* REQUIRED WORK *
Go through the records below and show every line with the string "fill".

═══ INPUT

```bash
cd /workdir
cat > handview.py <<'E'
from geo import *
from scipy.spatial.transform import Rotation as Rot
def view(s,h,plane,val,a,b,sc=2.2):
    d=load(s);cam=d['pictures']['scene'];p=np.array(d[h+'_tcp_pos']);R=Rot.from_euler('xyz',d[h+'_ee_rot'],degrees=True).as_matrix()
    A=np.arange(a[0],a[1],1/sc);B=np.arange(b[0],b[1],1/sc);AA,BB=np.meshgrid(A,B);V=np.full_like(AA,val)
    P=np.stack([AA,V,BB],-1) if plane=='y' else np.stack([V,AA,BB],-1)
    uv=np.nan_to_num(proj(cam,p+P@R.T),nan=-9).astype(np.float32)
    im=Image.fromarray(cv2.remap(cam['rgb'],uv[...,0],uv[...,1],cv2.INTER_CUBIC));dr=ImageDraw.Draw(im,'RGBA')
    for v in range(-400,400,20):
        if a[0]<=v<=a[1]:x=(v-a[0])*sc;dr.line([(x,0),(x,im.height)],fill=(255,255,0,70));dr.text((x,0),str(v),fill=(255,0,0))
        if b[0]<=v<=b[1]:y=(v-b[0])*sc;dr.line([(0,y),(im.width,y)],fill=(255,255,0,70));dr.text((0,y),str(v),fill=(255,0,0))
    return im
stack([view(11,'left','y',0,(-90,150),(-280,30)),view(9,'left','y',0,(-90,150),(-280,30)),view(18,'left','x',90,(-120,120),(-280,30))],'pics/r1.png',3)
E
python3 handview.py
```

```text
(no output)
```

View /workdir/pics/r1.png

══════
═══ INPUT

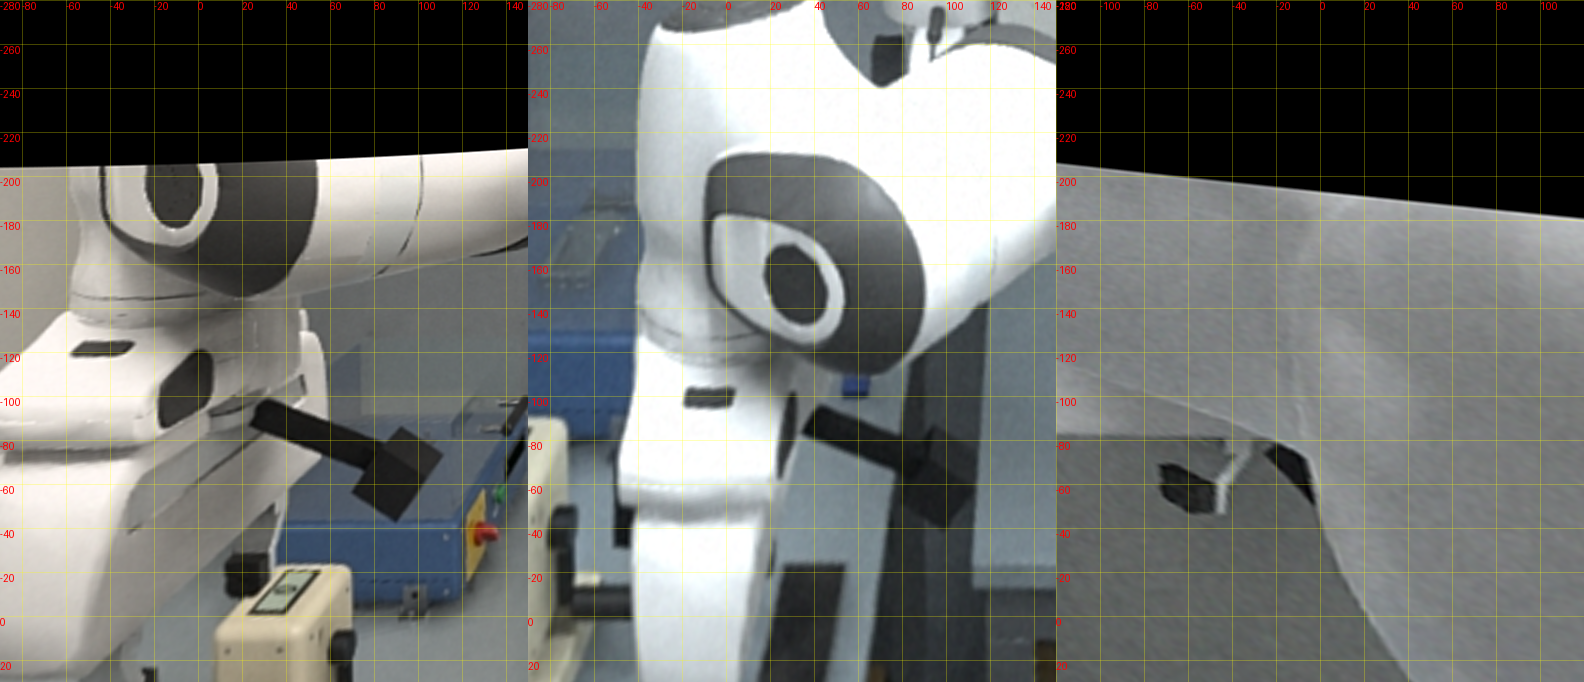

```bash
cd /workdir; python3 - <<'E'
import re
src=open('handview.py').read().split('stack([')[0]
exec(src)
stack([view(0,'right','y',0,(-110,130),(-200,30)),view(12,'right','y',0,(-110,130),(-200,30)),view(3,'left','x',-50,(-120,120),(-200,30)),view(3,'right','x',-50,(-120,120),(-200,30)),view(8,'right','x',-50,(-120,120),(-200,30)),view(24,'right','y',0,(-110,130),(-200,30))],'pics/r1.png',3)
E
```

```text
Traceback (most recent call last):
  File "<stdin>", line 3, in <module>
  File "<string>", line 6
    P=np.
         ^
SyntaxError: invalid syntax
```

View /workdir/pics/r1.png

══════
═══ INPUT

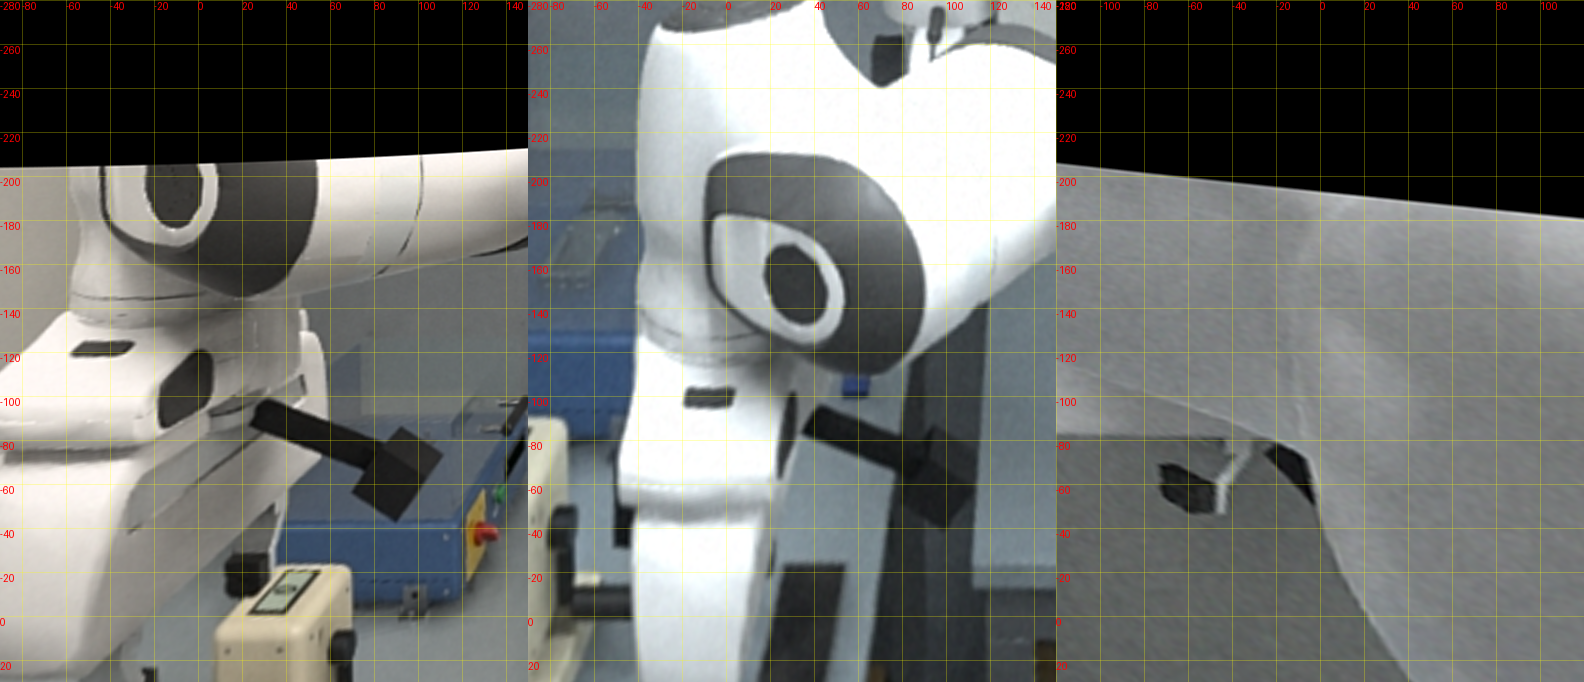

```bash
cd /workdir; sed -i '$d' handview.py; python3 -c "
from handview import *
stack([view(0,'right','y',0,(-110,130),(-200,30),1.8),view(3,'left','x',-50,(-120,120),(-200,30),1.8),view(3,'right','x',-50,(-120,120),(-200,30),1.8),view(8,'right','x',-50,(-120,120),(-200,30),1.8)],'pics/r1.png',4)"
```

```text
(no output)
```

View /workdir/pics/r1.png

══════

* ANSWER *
        if a[0]<=v<=a[1]:x=(v-a[0])*sc;dr.line([(x,0),(x,im.height)],fill=(255,255,0,70));dr.text((x,0),str(v),fill=(255,0,0))
        if b[0]<=v<=b[1]:y=(v-b[0])*sc;dr.line([(0,y),(im.width,y)],fill=(255,255,0,70));dr.text((0,y),str(v),fill=(255,0,0))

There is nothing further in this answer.